Transit & Mobility

Most workers in PA-3 who do not own a car get to work on a bus, and SEPTA — the state-created regional authority that runs the city's transit — carries about 800,000 daily riders, with bus alone the second-most-common commute mode citywide. Only ~46% of SEPTA stations are fully accessible (second-lowest among major U.S. transit systems behind NYC MTA), the structural gap [ADA Title II](/paul/campaign/empower/glossary/#ada-title-ii) is supposed to close.

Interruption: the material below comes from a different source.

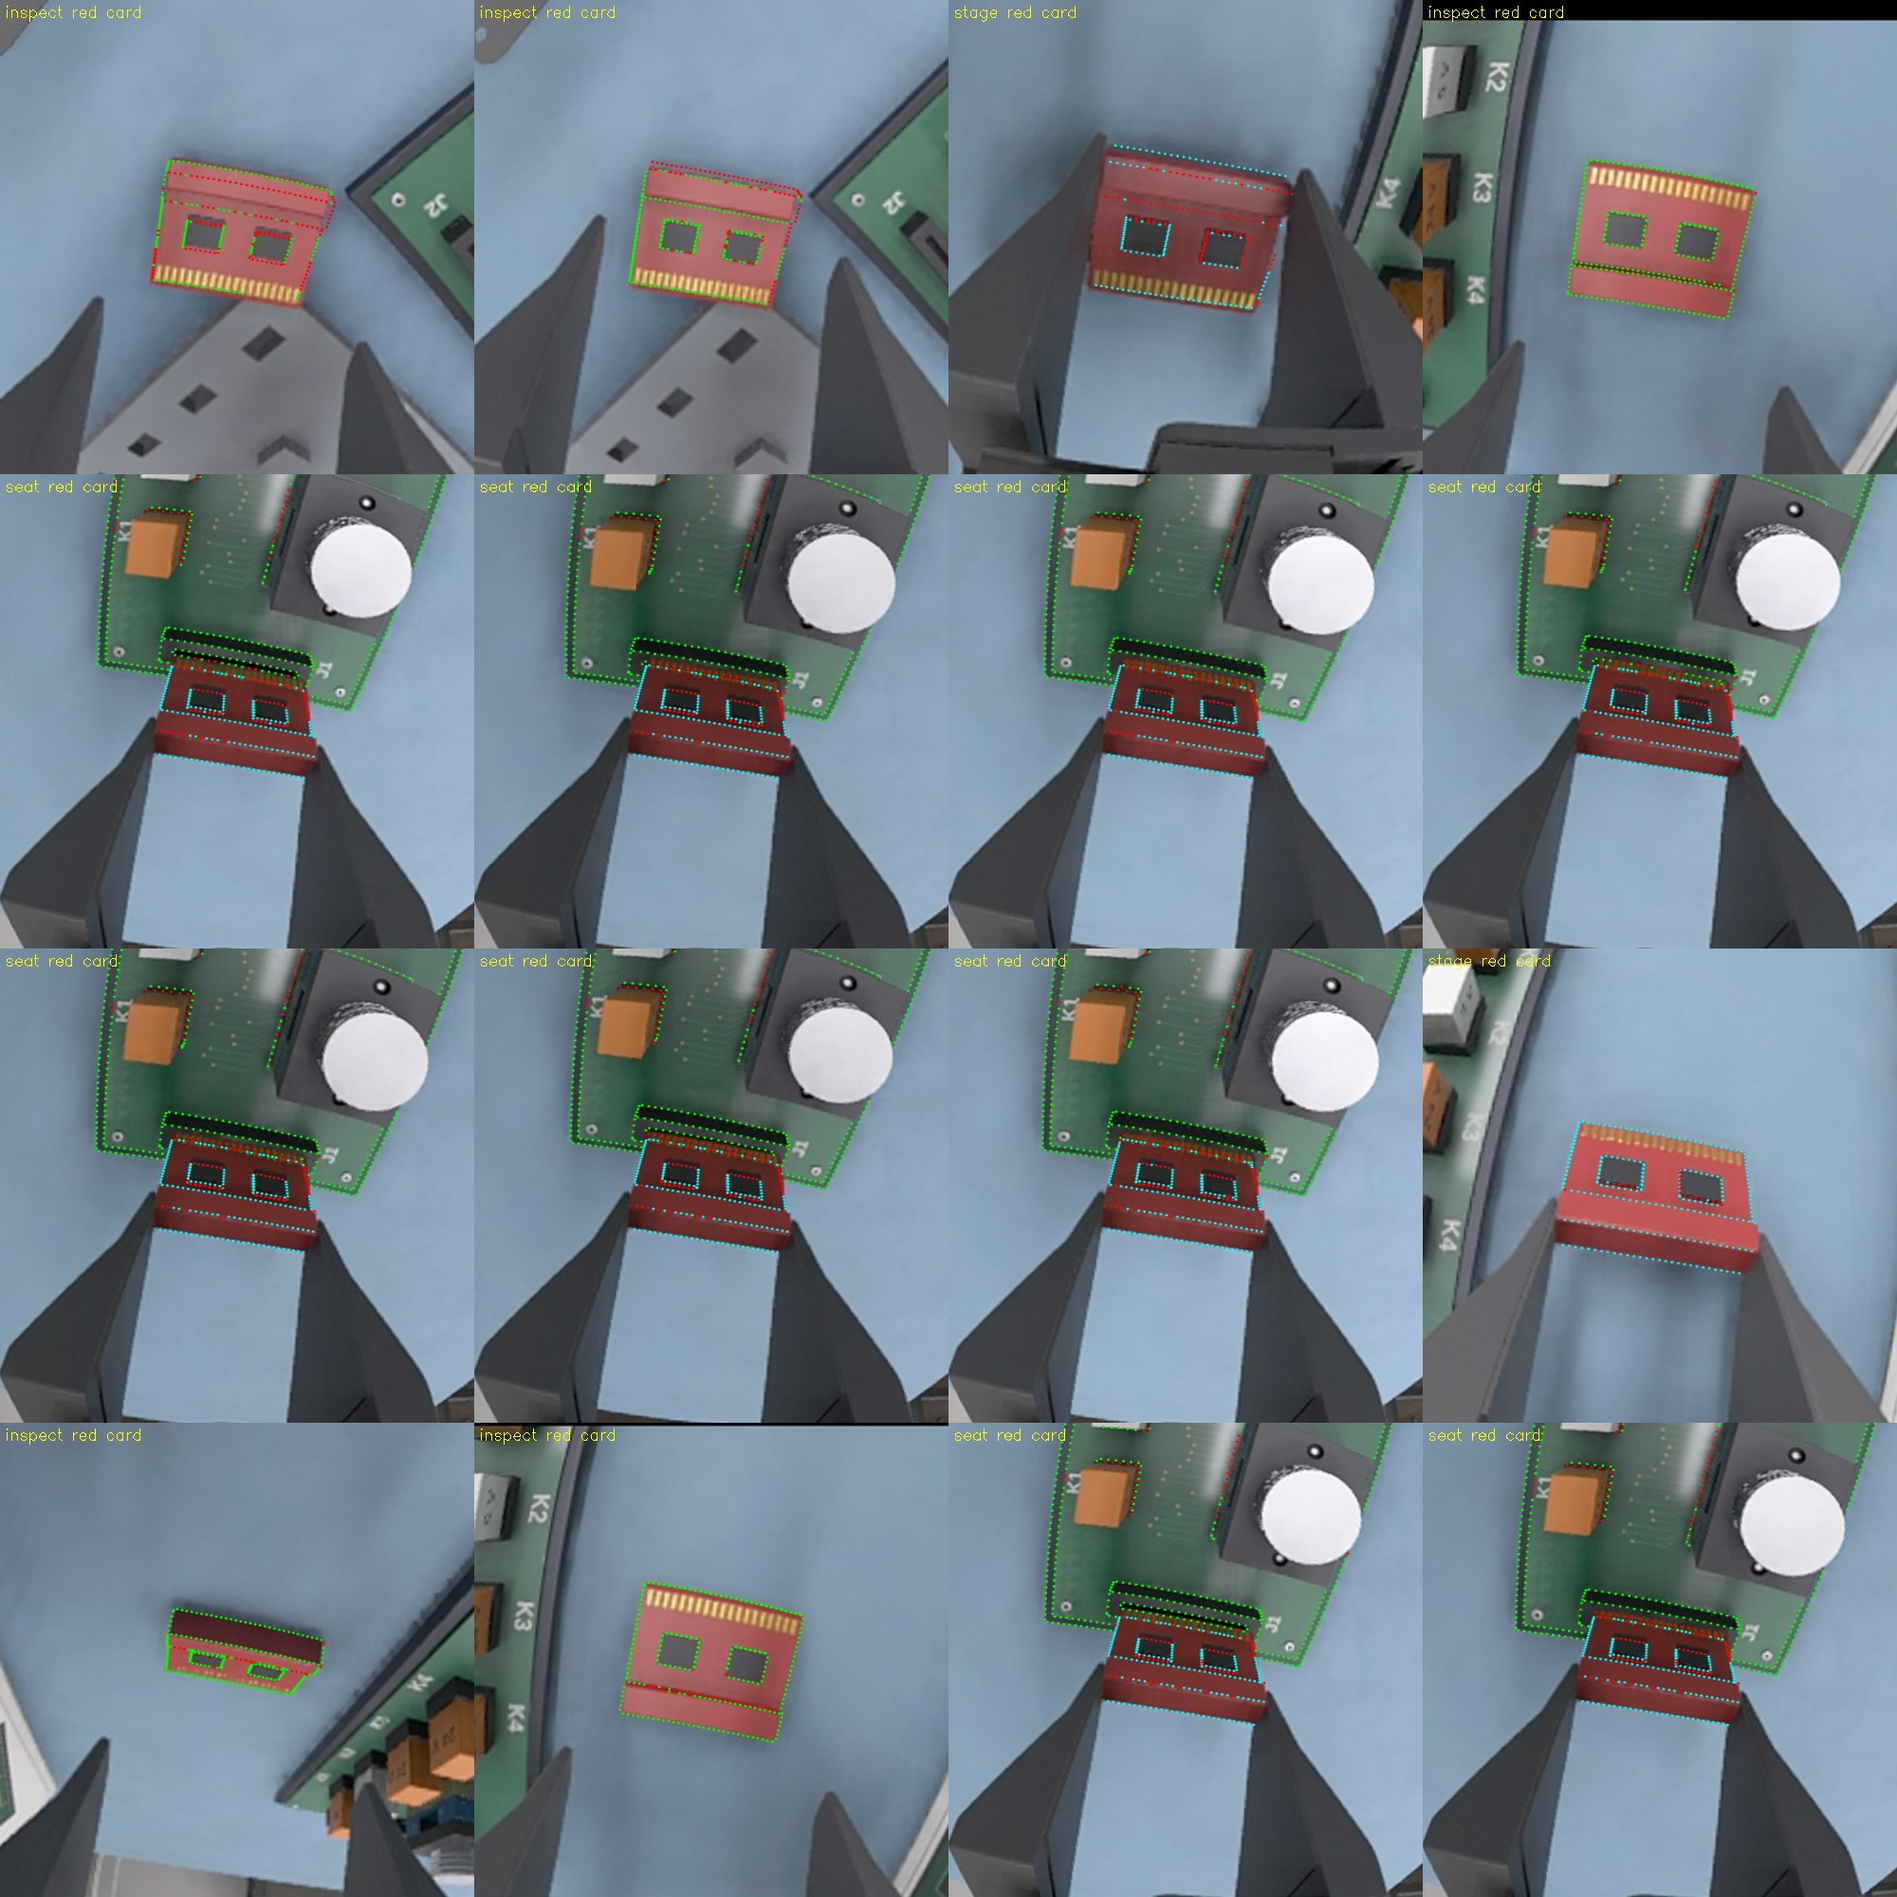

The 2024-2026 fiscal crisis (per MC-04) brought the rest of the architecture into view: a ~$213M projected operating deficit; August 24, 2025 first-wave service cuts (32 bus routes eliminated, 16 shortened); 21.5% fare increase to $2.90 base on September 1; Philadelphia Court of Common Pleas reversal of the service cuts three days later on a [Title VI](/paul/campaign/empower/glossary/#title-vi) disparate-impact theory; $394M capital-to-operating buffer keeping the system intact through FY 2026; FY27 budget proposed April 9, 2026 with no fare/service cuts in the second and final year of that capital-to-operating transfer (MC-13). The federal layer is comparatively stable — [FTA Section 5307](/paul/campaign/empower/glossary/#fta-section-5307) formula apportionment is a statutory entitlement; ADA Title II and Title VI are federally enforceable — but the state architecture underneath is not: [Act 89](/paul/campaign/empower/glossary/#act-89) of 2013's 2022 transition moved $400M of dedicated PA Turnpike transit funding into the state General Fund ([G13-SD1-03](https://github.com/square-party/square-party-site/blob/main/reference-info/verified-pa3-domain-content/D13-physical-infrastructure/D13_phsInf_verified_2026-05-11.md#g13-sd1-03)). Governor Shapiro's FY 2026-27 proposal (MC-06) would dedicate 1.75% of state Sales and Use Tax revenue to PTTF starting July 1, 2027 — not yet enacted (deadline June 30, 2026).

Legal framework

Federal statutory layer

Commerce Clause (U.S. Const. art. I, § 8, cl. 3), Spending Clause (§ 8, cl. 1), and Fourteenth Amendment Equal Protection Clause ground federal regulation of mobility systems, federal financial assistance to state and local transit programs, and Title VI service-equity requirements applied to federally-funded transit (42 U.S.C. § 2000d). Americans with Disabilities Act Title II (42 U.S.C. § 12131 et seq.) requires accessible transit operations and complementary paratransit; FTA Circular 4702.1B operationalizes Title VI service-equity and fare-equity analytical requirements. The federal public transportation program is authorized under Chapter 53 of Title 49, U.S.C., beginning at 49 U.S.C. § 5301 — Section 5307 Urbanized Area Formula, Section 5337 State of Good Repair, Section 5339 Bus and Bus Facilities, Section 5310 Enhanced Mobility of Seniors and Individuals with Disabilities, and the Section 5309 Capital Investment Grants program for fixed-guideway expansion. Infrastructure Investment and Jobs Act (IIJA), P.L. 117-58 (November 15, 2021) authorized surface transportation programs FY 2022-2026 with up to $108 billion to support federal public transportation; IIJA expires September 30, 2026 (G13-SD7-01). Consolidated Appropriations Act, 2026 (P.L. 119-75), signed February 3, 2026 ending the partial government shutdown, transferred ~$2.3 billion in unobligated IIJA balances per MC-01.

Federal agency layer

Federal Transit Administration (FTA) is the principal federal agency for PA-3 transit; FTA Region III is headquartered in Philadelphia (Regional Administrator Theresa "Terry" Garcia Crews; national Administrator Marcus J. Molinaro). Federal Railroad Administration (FRA) issued the October 2025 emergency Silverliner IV safety inspections per MC-04. DOJ Civil Rights Division holds Title VI enforcement authority for federally-funded transit; FTA Triennial Review and Title VI Program review provide federal compliance oversight.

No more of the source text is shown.